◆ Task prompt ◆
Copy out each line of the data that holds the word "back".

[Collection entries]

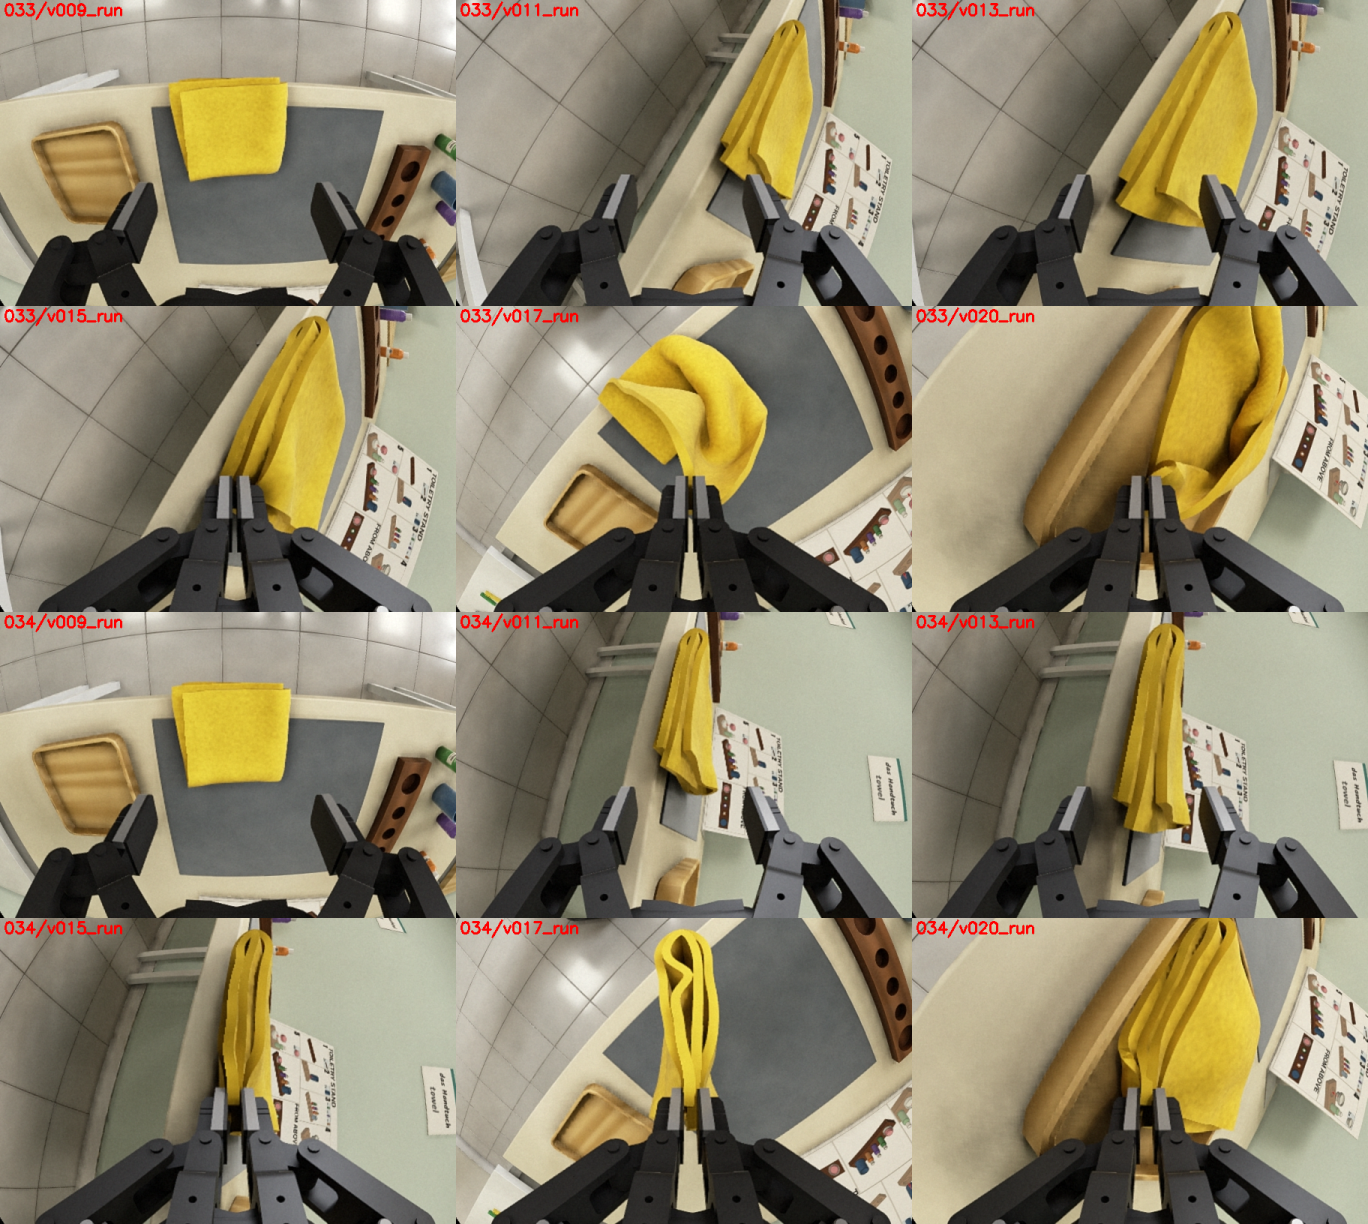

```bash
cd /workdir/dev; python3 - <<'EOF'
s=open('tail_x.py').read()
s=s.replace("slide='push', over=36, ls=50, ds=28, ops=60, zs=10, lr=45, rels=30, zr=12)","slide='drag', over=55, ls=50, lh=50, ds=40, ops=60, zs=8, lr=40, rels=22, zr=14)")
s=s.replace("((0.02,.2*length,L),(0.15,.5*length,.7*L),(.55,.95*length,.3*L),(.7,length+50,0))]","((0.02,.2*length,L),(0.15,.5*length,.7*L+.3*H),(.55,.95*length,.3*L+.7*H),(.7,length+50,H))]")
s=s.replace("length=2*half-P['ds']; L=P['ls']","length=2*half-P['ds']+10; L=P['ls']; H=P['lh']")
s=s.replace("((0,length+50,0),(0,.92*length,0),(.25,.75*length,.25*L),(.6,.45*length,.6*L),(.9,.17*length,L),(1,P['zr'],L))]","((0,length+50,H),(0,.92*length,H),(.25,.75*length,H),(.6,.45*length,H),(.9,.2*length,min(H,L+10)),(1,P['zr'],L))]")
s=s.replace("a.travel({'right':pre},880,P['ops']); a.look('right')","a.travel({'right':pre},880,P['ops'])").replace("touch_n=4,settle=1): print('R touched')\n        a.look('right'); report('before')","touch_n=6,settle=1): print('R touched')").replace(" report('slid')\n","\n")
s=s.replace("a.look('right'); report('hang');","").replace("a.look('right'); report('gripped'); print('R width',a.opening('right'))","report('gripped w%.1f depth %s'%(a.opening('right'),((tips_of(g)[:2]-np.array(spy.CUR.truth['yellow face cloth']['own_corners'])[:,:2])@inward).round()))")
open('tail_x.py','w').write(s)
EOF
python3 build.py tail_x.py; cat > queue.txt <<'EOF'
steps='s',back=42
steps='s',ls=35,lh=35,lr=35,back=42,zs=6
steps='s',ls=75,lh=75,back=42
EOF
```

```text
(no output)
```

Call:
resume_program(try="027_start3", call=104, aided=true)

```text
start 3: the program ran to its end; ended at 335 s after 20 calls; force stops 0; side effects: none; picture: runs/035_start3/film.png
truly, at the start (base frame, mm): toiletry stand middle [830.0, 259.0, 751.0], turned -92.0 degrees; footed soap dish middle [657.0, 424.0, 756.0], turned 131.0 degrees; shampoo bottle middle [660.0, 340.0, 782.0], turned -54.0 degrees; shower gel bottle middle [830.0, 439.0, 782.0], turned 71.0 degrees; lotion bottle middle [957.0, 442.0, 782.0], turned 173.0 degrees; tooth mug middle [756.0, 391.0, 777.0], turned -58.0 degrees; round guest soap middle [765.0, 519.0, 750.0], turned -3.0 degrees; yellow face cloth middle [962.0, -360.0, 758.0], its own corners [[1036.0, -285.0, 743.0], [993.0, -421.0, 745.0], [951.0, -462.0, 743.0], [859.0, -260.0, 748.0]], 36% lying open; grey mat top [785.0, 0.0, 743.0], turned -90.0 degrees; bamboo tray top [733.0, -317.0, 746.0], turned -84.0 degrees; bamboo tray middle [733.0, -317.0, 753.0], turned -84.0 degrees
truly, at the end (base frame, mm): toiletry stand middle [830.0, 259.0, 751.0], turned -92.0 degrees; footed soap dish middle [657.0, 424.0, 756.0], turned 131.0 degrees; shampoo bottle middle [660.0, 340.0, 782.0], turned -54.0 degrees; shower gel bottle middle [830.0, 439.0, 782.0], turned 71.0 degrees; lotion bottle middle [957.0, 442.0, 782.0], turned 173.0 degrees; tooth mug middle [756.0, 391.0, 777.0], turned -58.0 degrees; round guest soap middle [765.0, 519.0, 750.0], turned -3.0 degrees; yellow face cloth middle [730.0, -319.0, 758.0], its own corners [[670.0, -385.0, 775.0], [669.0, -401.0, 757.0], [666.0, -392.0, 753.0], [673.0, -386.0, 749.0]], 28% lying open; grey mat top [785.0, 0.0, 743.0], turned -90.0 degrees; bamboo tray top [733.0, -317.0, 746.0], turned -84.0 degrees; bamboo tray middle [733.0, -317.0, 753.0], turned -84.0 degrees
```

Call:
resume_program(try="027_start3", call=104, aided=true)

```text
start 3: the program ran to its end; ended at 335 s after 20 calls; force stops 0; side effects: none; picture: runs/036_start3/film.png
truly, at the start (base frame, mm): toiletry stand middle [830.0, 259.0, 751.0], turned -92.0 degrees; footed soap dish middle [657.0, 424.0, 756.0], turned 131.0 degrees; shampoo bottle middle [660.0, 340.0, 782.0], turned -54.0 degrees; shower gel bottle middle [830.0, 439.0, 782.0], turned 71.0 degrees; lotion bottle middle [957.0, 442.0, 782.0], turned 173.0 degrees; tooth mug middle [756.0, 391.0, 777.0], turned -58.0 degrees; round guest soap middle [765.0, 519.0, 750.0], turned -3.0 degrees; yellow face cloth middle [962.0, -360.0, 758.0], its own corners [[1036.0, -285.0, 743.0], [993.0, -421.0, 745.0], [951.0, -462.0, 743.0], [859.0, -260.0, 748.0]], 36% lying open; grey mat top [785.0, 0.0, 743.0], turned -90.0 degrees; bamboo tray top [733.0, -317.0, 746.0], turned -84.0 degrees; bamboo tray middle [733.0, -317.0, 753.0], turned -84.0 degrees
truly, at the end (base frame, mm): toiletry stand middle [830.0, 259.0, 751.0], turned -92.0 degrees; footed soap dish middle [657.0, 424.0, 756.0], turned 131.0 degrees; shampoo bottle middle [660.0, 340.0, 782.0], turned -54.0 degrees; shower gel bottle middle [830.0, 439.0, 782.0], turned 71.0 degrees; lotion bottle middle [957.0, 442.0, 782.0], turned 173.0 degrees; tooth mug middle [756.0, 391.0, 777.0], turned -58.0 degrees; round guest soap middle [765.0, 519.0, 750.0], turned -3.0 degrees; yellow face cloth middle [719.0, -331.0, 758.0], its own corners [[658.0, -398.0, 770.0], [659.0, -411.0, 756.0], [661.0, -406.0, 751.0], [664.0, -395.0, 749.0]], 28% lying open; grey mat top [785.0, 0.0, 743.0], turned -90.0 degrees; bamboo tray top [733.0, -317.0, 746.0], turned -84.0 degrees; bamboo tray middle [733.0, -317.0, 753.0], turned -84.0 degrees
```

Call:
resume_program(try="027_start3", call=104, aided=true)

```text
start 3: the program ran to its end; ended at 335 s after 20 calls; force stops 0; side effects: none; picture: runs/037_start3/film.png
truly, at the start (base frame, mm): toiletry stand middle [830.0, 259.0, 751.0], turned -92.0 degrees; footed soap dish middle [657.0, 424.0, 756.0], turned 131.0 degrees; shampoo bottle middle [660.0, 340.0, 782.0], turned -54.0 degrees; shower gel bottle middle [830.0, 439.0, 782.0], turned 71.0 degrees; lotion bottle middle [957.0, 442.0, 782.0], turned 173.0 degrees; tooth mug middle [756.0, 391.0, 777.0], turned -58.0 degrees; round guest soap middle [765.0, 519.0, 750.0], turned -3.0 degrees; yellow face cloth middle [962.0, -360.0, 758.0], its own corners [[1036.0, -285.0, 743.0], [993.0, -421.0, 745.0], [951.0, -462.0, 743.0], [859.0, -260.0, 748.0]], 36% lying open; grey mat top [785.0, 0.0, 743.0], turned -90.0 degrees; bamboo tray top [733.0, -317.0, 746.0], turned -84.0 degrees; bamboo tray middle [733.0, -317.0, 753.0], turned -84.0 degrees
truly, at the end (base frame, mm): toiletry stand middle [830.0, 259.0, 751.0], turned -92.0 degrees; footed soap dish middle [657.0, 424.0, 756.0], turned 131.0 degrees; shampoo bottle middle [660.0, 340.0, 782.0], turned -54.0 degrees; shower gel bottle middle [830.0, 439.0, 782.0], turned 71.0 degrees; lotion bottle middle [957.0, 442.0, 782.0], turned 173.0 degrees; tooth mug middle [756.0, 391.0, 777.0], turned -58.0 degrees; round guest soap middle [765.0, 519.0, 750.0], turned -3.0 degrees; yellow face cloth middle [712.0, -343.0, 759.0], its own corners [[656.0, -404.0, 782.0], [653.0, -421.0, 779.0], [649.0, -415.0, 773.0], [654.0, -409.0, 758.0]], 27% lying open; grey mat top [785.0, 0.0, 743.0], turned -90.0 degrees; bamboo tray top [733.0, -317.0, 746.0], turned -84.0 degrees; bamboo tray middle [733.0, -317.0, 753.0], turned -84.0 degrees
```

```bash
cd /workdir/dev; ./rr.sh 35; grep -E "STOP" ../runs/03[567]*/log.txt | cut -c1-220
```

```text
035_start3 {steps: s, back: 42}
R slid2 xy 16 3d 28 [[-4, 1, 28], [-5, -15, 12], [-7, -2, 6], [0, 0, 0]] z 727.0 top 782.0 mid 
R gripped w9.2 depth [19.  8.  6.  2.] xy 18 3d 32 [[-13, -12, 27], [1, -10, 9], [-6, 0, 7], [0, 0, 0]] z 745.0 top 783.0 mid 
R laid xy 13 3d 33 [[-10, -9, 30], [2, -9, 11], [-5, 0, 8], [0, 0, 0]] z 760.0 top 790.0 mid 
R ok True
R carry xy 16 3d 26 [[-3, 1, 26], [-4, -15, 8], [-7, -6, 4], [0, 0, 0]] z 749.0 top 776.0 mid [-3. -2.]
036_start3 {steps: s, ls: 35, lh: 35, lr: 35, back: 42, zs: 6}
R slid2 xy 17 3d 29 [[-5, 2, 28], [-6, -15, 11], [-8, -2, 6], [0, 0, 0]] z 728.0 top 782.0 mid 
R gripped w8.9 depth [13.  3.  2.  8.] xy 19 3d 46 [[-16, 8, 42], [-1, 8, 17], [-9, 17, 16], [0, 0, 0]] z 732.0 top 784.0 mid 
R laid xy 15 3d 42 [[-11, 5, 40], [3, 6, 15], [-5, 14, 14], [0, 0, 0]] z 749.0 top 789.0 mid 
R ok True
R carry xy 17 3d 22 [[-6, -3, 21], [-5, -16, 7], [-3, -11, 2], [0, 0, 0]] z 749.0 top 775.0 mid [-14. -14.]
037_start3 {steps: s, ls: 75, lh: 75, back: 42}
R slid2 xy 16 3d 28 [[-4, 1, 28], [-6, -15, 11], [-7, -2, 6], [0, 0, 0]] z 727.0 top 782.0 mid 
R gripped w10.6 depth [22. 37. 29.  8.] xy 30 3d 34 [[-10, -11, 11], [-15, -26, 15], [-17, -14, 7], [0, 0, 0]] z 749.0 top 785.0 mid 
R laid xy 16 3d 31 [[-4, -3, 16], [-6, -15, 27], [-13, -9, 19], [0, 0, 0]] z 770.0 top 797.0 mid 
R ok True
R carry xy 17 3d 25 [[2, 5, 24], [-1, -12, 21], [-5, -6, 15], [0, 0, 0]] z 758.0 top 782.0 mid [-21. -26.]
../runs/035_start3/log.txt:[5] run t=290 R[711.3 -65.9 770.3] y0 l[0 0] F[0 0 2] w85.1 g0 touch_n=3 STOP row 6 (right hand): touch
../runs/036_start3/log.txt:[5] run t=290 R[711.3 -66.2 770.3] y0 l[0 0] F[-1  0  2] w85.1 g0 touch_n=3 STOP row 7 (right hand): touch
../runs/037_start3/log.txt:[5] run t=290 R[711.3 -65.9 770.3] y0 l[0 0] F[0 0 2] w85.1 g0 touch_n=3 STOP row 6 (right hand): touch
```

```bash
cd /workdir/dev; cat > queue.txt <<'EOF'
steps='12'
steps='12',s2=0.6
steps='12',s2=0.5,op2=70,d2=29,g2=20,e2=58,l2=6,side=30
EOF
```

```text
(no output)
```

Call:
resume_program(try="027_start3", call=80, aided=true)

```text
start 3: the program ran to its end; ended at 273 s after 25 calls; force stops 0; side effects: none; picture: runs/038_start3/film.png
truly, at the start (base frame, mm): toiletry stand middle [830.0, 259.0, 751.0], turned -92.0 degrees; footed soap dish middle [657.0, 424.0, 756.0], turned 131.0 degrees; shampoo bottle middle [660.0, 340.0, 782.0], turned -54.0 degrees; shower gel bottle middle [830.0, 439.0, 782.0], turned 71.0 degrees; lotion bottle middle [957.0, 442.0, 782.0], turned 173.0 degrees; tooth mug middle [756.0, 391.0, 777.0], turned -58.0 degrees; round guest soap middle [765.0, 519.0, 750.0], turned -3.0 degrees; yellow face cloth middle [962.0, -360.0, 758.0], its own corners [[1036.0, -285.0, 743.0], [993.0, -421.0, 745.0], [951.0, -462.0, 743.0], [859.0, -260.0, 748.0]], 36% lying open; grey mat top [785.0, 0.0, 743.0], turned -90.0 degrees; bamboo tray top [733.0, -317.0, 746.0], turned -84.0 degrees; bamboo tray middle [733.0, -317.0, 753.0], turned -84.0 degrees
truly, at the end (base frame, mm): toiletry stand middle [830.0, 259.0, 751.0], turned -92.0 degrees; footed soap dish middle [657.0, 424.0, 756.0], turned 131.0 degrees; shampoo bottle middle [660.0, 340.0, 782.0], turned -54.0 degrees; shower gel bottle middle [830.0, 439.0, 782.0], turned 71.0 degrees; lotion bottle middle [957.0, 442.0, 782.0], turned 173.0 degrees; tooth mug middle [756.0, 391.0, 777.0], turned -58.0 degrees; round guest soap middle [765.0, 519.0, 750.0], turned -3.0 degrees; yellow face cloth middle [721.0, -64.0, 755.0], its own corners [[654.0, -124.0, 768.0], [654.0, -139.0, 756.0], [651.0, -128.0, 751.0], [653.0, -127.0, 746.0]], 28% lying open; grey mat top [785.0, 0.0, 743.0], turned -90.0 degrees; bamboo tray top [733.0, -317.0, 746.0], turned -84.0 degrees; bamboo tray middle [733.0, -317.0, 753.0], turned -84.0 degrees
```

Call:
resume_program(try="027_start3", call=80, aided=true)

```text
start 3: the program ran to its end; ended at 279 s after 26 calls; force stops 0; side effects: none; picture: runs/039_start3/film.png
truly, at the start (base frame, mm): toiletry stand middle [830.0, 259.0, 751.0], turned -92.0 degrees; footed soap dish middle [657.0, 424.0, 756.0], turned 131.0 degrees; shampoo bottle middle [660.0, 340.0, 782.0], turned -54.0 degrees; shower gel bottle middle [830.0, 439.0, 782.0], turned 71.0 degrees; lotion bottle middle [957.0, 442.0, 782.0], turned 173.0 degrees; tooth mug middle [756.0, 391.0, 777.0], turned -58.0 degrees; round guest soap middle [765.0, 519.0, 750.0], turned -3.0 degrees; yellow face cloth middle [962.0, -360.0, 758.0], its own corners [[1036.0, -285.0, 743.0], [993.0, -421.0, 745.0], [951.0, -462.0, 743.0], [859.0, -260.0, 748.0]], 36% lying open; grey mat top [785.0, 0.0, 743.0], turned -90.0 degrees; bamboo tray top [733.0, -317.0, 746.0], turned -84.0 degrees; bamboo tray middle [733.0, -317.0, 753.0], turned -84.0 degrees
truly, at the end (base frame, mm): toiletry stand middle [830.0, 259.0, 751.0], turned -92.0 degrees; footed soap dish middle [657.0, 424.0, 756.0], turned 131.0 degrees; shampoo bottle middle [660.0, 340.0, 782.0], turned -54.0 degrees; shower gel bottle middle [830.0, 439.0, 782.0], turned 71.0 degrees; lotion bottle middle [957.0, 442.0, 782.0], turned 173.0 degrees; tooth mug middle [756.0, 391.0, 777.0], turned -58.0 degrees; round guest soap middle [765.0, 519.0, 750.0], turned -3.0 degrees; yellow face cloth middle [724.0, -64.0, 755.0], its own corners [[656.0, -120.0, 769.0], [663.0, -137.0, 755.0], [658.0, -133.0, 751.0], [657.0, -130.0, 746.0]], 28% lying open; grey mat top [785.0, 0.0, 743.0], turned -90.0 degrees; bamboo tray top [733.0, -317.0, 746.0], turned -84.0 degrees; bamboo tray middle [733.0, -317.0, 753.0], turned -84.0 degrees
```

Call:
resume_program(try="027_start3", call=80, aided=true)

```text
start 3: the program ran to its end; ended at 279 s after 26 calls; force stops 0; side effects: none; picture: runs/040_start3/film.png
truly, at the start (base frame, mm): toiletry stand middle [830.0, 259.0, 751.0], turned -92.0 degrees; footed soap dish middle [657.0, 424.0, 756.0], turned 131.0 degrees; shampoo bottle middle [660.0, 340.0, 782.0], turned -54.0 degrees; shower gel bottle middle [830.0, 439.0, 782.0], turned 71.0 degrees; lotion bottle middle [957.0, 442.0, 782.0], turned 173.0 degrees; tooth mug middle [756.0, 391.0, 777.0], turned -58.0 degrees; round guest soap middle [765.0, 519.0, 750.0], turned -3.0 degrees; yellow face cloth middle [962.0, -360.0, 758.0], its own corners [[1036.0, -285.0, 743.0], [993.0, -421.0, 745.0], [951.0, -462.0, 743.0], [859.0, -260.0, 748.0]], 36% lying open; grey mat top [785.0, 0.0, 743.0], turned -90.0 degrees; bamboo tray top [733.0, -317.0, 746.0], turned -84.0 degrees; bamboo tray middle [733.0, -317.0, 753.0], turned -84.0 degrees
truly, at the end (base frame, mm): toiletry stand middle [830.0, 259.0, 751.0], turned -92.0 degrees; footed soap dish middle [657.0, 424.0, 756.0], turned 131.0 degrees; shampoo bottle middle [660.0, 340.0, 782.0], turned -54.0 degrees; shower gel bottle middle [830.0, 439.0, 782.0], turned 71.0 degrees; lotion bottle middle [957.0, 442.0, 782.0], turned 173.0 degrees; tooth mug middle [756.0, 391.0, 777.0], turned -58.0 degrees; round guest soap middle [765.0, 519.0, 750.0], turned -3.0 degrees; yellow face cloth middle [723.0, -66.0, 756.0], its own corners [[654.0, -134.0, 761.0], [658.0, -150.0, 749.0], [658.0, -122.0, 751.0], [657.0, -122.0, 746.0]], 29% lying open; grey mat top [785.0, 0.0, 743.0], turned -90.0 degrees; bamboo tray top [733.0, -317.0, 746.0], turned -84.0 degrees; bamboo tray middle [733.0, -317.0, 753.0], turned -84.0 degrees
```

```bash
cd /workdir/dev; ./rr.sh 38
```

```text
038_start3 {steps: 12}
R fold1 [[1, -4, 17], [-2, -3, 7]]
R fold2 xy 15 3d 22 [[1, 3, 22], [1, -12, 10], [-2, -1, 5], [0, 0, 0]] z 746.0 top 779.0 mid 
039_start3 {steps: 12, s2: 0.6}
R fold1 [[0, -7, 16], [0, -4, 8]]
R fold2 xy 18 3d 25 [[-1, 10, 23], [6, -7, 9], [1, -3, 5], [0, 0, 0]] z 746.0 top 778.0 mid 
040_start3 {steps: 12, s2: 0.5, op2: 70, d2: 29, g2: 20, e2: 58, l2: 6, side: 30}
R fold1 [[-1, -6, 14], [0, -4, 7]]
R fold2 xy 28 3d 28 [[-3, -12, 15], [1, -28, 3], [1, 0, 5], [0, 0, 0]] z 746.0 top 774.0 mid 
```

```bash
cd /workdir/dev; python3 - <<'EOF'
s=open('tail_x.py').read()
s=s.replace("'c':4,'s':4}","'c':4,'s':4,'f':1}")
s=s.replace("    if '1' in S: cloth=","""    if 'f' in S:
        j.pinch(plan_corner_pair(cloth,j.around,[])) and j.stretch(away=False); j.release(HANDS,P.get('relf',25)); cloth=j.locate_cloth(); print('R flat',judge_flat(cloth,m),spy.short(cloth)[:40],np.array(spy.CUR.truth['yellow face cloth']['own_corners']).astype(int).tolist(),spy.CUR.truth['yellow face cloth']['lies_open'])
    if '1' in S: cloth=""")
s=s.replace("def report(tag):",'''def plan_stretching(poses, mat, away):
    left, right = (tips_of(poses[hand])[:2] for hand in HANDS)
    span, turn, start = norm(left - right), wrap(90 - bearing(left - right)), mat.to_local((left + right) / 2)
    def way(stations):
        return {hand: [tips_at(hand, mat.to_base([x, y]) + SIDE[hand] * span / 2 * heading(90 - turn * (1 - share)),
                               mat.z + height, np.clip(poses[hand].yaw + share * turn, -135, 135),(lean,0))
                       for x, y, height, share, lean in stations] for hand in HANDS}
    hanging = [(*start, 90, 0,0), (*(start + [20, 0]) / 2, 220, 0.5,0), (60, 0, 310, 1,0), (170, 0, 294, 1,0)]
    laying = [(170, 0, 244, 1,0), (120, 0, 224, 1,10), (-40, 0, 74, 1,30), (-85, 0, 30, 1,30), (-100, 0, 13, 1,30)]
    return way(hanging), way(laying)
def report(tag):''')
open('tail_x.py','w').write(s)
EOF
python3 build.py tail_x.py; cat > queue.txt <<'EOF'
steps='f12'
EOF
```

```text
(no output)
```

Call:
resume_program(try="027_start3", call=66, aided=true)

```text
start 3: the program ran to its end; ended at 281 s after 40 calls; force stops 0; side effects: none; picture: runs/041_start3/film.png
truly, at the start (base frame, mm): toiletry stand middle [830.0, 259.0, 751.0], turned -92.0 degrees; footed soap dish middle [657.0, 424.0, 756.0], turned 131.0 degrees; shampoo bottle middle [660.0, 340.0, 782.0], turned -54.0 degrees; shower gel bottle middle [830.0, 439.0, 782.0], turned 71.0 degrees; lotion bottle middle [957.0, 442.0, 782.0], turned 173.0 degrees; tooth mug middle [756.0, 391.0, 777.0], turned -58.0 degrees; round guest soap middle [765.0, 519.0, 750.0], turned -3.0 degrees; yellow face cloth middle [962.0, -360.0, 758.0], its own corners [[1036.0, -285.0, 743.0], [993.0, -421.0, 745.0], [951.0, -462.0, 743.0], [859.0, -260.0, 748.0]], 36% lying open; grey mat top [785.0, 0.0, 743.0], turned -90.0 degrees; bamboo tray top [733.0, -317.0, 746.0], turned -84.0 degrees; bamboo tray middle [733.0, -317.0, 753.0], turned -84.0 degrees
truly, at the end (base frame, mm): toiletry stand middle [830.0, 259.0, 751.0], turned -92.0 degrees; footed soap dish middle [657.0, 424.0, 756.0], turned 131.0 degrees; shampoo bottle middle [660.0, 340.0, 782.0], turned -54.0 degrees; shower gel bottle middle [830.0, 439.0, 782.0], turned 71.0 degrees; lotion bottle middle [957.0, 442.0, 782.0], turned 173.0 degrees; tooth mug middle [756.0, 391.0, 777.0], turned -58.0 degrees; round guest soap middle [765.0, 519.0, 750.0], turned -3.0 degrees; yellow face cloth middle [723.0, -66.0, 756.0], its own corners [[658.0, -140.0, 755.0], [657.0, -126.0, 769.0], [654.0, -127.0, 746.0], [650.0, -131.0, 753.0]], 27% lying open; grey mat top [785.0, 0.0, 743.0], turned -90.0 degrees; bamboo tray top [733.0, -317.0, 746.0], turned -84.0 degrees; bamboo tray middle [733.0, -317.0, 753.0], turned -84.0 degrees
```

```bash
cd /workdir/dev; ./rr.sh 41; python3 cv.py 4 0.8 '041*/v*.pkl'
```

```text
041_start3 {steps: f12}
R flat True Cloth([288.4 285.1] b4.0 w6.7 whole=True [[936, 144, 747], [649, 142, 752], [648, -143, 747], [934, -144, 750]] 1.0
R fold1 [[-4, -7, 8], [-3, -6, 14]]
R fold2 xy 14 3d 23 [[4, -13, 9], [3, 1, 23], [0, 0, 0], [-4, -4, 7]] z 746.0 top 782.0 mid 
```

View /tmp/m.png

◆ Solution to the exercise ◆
steps='s',back=42
steps='s',ls=35,lh=35,lr=35,back=42,zs=6
steps='s',ls=75,lh=75,back=42
035_start3 {steps: s, back: 42}
036_start3 {steps: s, ls: 35, lh: 35, lr: 35, back: 42, zs: 6}
037_start3 {steps: s, ls: 75, lh: 75, back: 42}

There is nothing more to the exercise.